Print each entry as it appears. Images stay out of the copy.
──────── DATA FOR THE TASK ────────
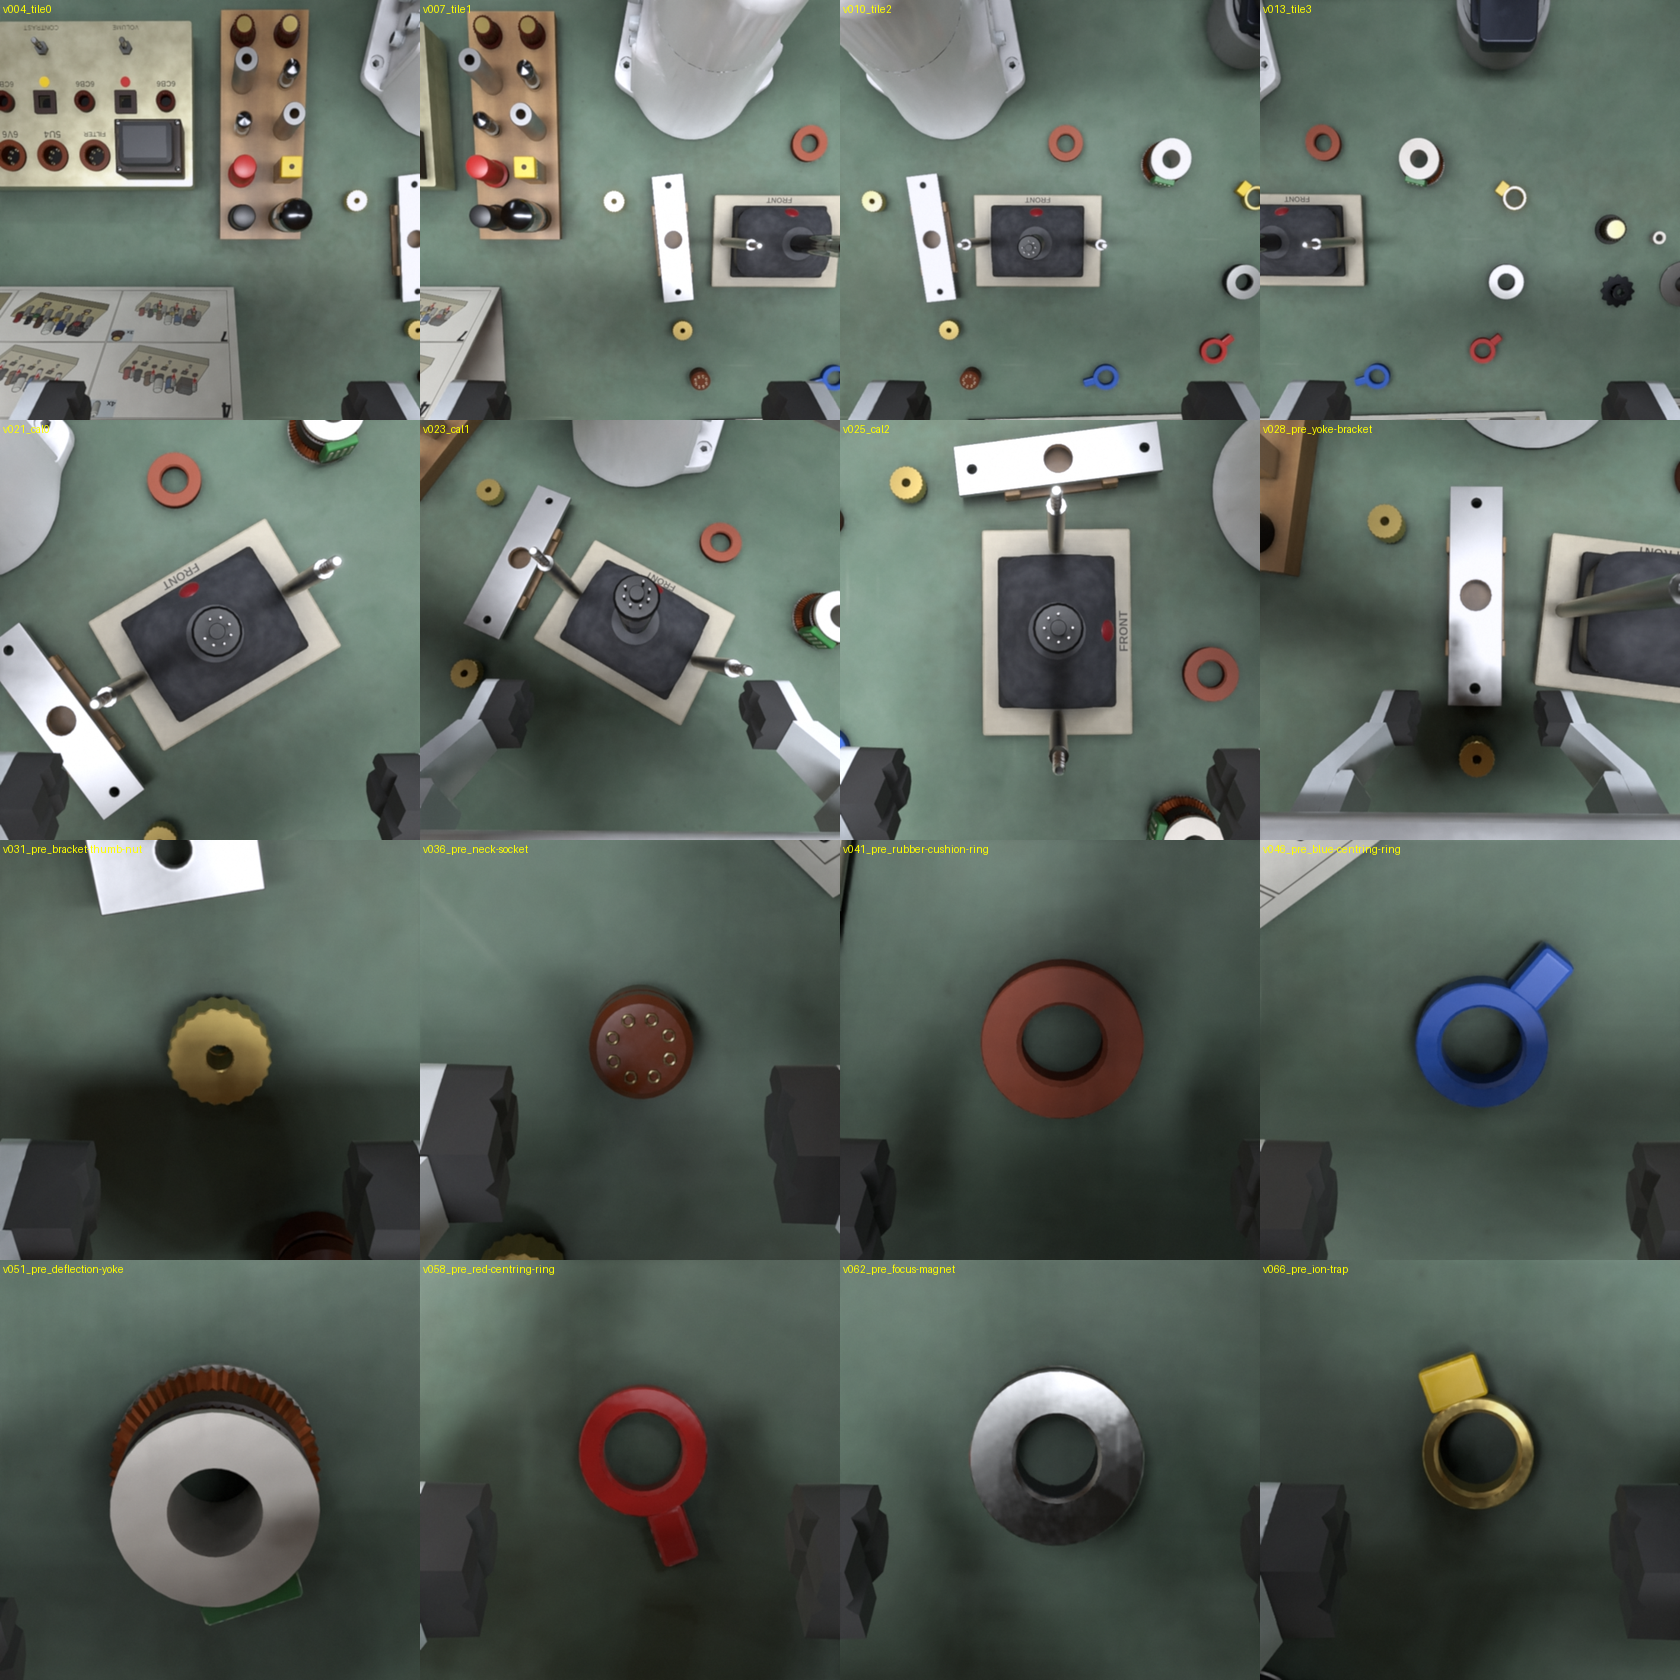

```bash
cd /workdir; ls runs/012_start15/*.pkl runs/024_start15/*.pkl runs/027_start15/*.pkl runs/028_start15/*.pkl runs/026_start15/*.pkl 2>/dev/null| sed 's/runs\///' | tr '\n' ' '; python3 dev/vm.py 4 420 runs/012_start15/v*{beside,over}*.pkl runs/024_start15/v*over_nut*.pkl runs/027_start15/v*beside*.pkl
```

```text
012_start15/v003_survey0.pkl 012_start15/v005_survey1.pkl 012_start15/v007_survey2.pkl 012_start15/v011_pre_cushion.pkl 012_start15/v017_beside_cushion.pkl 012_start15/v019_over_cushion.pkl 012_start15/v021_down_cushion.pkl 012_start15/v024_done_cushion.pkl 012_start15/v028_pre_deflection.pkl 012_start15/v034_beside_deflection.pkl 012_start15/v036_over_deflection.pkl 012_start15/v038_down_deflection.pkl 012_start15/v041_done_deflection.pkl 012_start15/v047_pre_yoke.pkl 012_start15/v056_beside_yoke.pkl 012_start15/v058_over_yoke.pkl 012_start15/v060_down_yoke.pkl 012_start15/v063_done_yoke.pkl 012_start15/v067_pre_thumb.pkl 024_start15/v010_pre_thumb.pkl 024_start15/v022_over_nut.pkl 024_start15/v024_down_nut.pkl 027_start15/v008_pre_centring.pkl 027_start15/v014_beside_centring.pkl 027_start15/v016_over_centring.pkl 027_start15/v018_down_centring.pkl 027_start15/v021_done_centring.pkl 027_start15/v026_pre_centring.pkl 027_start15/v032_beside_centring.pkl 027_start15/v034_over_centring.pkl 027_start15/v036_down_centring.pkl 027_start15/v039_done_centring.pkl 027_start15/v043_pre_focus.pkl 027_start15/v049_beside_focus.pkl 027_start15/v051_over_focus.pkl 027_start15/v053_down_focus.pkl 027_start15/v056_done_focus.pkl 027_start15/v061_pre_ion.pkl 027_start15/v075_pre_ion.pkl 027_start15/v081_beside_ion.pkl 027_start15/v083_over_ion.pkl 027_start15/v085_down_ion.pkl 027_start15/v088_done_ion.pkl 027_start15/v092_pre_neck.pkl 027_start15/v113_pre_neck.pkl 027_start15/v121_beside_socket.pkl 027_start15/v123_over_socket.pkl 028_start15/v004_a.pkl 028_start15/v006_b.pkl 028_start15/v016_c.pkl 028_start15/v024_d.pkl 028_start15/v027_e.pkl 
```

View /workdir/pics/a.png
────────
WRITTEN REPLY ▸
```bash
cd /workdir; ls runs/012_start15/*.pkl runs/024_start15/*.pkl runs/027_start15/*.pkl runs/028_start15/*.pkl runs/026_start15/*.pkl 2>/dev/null| sed 's/runs\///' | tr '\n' ' '; python3 dev/vm.py 4 420 runs/012_start15/v*{beside,over}*.pkl runs/024_start15/v*over_nut*.pkl runs/027_start15/v*beside*.pkl
```

```text
012_start15/v003_survey0.pkl 012_start15/v005_survey1.pkl 012_start15/v007_survey2.pkl 012_start15/v011_pre_cushion.pkl 012_start15/v017_beside_cushion.pkl 012_start15/v019_over_cushion.pkl 012_start15/v021_down_cushion.pkl 012_start15/v024_done_cushion.pkl 012_start15/v028_pre_deflection.pkl 012_start15/v034_beside_deflection.pkl 012_start15/v036_over_deflection.pkl 012_start15/v038_down_deflection.pkl 012_start15/v041_done_deflection.pkl 012_start15/v047_pre_yoke.pkl 012_start15/v056_beside_yoke.pkl 012_start15/v058_over_yoke.pkl 012_start15/v060_down_yoke.pkl 012_start15/v063_done_yoke.pkl 012_start15/v067_pre_thumb.pkl 024_start15/v010_pre_thumb.pkl 024_start15/v022_over_nut.pkl 024_start15/v024_down_nut.pkl 027_start15/v008_pre_centring.pkl 027_start15/v014_beside_centring.pkl 027_start15/v016_over_centring.pkl 027_start15/v018_down_centring.pkl 027_start15/v021_done_centring.pkl 027_start15/v026_pre_centring.pkl 027_start15/v032_beside_centring.pkl 027_start15/v034_over_centring.pkl 027_start15/v036_down_centring.pkl 027_start15/v039_done_centring.pkl 027_start15/v043_pre_focus.pkl 027_start15/v049_beside_focus.pkl 027_start15/v051_over_focus.pkl 027_start15/v053_down_focus.pkl 027_start15/v056_done_focus.pkl 027_start15/v061_pre_ion.pkl 027_start15/v075_pre_ion.pkl 027_start15/v081_beside_ion.pkl 027_start15/v083_over_ion.pkl 027_start15/v085_down_ion.pkl 027_start15/v088_done_ion.pkl 027_start15/v092_pre_neck.pkl 027_start15/v113_pre_neck.pkl 027_start15/v121_beside_socket.pkl 027_start15/v123_over_socket.pkl 028_start15/v004_a.pkl 028_start15/v006_b.pkl 028_start15/v016_c.pkl 028_start15/v024_d.pkl 028_start15/v027_e.pkl 
```

View /workdir/pics/a.png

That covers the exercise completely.